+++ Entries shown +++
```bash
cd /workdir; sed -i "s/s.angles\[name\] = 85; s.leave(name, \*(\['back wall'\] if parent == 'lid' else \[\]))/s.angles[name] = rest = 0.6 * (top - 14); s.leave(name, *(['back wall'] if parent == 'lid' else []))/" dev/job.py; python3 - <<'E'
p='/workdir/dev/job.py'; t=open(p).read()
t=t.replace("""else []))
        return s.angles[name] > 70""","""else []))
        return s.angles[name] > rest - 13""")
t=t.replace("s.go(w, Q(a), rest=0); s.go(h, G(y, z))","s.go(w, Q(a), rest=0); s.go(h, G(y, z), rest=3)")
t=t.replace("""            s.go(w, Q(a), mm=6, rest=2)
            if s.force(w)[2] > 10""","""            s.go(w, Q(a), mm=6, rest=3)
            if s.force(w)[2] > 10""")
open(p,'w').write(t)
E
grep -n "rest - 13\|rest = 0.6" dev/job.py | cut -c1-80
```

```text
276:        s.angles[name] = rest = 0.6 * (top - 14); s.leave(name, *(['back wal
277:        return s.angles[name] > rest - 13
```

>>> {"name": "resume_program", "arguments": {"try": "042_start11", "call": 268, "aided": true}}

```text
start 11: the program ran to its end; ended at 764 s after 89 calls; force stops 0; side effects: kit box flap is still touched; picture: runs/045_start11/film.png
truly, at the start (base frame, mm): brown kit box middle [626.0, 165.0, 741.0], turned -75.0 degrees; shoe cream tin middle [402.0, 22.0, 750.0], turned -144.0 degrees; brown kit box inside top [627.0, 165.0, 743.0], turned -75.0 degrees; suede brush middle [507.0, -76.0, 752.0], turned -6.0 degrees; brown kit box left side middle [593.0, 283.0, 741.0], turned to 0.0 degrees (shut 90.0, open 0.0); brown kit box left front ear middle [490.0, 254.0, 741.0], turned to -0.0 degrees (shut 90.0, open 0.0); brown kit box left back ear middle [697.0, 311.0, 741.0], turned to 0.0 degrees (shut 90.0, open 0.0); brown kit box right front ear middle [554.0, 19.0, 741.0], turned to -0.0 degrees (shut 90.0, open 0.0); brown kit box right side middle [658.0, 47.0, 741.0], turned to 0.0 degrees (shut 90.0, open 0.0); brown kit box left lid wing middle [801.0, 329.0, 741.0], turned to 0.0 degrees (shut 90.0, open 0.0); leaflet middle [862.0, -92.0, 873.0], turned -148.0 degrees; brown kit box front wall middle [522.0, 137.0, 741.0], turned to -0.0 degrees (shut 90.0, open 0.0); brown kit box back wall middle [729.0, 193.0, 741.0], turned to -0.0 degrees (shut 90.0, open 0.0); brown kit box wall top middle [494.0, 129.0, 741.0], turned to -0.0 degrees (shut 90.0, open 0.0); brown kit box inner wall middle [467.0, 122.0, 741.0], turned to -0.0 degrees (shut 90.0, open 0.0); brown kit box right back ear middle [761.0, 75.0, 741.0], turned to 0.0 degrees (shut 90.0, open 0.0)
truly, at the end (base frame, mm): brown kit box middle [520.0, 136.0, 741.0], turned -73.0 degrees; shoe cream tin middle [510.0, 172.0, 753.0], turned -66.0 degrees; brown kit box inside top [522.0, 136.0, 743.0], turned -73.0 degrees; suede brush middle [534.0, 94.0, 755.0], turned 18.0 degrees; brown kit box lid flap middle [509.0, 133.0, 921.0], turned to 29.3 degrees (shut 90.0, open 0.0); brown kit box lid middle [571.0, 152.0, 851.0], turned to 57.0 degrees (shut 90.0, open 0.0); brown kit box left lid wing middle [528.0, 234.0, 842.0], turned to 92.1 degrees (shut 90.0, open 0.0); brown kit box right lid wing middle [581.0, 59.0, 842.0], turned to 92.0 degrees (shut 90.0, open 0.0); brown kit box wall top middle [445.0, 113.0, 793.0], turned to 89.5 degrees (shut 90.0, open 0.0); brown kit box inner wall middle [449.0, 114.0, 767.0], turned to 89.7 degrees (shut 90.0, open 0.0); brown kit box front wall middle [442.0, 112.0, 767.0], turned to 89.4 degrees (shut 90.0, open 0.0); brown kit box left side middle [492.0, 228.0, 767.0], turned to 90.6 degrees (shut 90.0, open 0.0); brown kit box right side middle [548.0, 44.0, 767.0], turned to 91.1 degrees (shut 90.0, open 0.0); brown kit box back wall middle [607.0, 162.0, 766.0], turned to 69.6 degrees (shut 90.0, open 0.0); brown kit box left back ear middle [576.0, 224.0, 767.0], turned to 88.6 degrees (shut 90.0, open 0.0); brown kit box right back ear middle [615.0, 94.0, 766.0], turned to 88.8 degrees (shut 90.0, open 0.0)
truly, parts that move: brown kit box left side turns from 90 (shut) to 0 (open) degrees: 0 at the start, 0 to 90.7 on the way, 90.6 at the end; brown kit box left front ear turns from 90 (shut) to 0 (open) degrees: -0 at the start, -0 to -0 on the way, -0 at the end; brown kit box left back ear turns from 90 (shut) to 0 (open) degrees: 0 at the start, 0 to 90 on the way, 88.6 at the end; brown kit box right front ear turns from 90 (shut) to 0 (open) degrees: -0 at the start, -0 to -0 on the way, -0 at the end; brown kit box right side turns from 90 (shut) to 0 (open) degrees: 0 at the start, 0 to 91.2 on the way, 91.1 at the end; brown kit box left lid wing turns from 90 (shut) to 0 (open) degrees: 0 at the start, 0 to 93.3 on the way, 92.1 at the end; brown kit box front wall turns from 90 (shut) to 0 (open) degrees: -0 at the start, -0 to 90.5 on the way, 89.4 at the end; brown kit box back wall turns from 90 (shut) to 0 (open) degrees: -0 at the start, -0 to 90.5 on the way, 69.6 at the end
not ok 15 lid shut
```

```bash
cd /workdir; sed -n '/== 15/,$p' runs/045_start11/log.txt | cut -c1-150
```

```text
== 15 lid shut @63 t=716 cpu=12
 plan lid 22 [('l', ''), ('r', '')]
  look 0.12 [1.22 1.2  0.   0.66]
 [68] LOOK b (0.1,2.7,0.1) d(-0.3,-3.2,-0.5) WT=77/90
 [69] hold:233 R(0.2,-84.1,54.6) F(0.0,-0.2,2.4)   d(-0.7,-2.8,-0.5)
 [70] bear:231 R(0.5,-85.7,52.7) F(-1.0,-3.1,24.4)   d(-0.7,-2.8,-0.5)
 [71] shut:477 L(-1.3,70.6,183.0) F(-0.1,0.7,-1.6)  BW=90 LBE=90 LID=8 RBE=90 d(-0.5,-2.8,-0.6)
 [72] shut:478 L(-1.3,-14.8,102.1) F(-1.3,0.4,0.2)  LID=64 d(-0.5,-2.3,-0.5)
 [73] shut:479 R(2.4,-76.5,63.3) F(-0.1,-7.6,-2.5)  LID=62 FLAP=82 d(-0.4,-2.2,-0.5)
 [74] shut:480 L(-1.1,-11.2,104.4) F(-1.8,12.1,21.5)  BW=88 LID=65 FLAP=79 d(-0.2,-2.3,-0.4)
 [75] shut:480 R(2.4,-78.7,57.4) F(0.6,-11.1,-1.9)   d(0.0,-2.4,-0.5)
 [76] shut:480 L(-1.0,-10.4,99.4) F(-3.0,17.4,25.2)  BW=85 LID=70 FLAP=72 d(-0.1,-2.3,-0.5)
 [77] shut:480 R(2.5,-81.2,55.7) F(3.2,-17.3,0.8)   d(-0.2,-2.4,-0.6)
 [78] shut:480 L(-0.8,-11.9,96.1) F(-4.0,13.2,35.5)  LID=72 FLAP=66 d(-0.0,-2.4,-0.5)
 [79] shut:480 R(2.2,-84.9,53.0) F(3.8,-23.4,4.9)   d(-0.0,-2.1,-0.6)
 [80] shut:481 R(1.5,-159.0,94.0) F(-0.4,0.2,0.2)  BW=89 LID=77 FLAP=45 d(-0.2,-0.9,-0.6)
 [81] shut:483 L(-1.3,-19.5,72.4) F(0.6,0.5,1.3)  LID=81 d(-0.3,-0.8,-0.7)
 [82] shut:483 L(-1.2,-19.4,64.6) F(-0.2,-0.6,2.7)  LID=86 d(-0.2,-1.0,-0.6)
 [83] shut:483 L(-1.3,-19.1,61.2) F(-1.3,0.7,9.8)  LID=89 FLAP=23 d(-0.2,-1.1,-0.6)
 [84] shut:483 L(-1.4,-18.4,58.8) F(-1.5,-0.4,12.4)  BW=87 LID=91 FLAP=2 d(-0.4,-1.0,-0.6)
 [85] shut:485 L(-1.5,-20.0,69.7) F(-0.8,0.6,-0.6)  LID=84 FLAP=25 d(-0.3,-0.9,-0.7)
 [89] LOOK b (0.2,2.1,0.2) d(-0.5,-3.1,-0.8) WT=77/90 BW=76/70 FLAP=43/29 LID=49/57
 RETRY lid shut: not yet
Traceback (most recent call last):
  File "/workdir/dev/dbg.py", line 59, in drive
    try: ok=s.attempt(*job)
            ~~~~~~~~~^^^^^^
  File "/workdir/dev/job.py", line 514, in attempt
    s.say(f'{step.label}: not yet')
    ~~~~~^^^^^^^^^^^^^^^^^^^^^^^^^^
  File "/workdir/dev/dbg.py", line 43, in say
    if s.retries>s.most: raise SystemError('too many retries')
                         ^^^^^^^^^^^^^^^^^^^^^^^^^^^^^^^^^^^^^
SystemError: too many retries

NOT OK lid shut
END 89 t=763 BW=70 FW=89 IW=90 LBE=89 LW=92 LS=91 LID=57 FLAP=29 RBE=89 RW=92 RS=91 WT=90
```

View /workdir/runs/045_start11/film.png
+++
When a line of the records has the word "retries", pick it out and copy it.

    if s.retries>s.most: raise SystemError('too many retries')
SystemError: too many retries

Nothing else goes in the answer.